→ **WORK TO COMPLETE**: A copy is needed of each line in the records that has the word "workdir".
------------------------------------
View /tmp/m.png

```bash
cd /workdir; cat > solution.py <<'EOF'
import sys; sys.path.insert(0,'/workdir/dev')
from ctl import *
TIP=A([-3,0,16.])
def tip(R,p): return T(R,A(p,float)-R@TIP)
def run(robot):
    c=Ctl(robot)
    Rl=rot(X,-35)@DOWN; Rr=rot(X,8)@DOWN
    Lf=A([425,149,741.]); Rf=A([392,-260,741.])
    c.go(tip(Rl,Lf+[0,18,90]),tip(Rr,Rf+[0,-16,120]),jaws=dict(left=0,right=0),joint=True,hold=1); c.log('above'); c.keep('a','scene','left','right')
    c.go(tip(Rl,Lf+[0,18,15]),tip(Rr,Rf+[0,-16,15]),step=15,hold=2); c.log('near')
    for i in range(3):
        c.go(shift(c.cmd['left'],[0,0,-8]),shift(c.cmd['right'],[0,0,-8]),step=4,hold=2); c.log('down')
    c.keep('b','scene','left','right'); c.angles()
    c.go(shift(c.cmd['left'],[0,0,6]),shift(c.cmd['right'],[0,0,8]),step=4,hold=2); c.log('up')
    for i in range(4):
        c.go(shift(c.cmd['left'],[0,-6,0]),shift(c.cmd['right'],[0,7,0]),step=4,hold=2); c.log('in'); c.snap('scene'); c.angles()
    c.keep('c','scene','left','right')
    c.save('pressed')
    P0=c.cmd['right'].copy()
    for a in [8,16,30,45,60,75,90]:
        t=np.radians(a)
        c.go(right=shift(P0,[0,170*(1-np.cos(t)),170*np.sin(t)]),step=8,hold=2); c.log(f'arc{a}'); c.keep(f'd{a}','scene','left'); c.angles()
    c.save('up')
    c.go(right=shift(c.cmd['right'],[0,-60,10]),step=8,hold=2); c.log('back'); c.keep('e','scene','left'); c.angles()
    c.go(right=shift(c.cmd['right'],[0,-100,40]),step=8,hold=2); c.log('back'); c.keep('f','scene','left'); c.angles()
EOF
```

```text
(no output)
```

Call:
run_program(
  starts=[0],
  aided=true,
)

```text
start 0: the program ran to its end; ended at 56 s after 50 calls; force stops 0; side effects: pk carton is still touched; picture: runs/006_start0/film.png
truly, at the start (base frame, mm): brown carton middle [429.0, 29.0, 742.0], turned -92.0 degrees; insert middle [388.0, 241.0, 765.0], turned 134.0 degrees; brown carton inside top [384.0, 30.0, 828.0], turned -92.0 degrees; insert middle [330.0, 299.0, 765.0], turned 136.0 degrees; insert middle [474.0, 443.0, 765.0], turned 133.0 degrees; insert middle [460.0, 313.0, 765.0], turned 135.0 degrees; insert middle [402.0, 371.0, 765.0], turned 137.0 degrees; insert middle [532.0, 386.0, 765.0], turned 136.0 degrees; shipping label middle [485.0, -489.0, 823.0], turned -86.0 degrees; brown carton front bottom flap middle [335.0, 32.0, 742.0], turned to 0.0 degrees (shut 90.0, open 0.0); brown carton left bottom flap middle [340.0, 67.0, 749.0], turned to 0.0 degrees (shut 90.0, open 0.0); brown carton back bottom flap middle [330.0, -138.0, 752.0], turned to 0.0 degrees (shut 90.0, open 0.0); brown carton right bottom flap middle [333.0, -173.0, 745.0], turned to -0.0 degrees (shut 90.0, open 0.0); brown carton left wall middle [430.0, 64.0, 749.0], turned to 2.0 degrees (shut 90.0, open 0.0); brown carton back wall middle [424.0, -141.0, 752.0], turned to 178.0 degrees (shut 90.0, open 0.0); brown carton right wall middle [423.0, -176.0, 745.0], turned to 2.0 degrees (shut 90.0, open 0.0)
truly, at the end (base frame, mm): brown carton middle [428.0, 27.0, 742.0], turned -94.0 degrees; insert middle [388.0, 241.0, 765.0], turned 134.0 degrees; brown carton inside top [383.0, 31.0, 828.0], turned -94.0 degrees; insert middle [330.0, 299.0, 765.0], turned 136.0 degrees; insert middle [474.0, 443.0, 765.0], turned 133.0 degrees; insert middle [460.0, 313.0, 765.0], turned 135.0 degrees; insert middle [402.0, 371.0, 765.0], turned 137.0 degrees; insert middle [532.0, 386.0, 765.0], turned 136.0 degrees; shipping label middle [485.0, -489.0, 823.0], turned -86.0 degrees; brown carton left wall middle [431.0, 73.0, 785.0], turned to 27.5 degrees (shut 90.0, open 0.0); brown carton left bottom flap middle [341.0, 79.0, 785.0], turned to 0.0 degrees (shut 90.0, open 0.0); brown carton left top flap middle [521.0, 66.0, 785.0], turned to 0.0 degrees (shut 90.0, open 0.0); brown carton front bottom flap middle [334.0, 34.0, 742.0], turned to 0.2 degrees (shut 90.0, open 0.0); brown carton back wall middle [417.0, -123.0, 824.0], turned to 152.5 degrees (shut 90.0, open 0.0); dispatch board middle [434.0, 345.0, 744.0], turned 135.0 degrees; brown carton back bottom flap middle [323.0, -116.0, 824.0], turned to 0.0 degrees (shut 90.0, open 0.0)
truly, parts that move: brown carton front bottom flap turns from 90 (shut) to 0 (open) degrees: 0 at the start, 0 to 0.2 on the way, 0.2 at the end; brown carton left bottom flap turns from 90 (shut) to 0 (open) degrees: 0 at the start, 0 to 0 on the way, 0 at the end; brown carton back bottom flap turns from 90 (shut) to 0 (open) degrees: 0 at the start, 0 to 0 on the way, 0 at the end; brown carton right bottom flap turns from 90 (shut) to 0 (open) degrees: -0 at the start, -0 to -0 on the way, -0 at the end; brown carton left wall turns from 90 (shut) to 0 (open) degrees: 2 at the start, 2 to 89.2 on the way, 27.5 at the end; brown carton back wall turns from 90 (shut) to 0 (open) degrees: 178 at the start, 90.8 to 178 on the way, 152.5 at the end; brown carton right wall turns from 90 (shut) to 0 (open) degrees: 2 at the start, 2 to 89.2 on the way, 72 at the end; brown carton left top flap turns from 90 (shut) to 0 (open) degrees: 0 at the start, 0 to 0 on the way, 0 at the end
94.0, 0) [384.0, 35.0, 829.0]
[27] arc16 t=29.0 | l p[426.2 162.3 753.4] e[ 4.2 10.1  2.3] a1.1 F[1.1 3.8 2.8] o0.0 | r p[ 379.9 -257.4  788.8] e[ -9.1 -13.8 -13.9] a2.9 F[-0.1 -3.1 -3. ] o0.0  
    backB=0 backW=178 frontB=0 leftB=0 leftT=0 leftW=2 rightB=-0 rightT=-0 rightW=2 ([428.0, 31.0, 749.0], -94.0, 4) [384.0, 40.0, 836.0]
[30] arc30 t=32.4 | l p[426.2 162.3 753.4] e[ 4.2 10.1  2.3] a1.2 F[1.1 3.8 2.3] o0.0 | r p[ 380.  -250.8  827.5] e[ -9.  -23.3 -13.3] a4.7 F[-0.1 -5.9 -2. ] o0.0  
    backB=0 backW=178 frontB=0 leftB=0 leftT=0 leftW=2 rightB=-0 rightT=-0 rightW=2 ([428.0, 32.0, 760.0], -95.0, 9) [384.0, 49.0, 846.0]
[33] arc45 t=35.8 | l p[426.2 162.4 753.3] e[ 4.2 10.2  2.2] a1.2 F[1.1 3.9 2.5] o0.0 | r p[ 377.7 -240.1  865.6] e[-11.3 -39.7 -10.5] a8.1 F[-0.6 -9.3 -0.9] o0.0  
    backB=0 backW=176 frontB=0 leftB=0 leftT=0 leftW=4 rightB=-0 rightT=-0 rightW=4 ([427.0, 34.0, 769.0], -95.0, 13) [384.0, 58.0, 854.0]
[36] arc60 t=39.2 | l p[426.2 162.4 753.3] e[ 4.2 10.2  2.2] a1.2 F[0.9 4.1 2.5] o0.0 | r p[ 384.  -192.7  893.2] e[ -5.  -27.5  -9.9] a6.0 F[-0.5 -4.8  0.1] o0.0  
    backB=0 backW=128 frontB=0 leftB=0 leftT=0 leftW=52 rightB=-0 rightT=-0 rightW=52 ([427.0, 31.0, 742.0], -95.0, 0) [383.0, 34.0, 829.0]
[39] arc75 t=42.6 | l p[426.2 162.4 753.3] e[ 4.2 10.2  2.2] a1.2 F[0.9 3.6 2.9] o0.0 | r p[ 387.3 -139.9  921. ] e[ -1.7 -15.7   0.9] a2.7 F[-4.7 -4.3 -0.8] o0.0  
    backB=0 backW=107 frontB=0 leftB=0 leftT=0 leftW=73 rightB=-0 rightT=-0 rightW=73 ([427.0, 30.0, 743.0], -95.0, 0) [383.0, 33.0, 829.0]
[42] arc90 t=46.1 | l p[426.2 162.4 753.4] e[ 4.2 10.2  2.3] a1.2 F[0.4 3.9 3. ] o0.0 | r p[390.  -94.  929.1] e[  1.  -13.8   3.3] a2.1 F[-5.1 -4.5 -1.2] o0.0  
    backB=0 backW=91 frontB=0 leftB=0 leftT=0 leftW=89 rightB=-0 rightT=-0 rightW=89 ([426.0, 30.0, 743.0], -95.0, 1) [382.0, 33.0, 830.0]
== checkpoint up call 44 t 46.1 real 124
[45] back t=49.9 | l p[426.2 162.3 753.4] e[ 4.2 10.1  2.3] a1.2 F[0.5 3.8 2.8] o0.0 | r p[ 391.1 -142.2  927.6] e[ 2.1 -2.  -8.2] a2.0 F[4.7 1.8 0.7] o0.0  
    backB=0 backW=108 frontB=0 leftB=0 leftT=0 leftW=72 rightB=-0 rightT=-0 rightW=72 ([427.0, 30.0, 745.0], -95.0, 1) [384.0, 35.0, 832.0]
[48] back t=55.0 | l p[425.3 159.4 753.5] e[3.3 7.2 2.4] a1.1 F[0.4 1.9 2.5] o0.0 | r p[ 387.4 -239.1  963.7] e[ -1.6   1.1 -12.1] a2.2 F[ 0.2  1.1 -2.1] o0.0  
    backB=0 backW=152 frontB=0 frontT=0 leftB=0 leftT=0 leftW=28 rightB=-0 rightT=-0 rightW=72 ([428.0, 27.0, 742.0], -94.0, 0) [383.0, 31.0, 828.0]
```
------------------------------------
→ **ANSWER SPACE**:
cd /workdir; cat > solution.py <<'EOF'
import sys; sys.path.insert(0,'/workdir/dev')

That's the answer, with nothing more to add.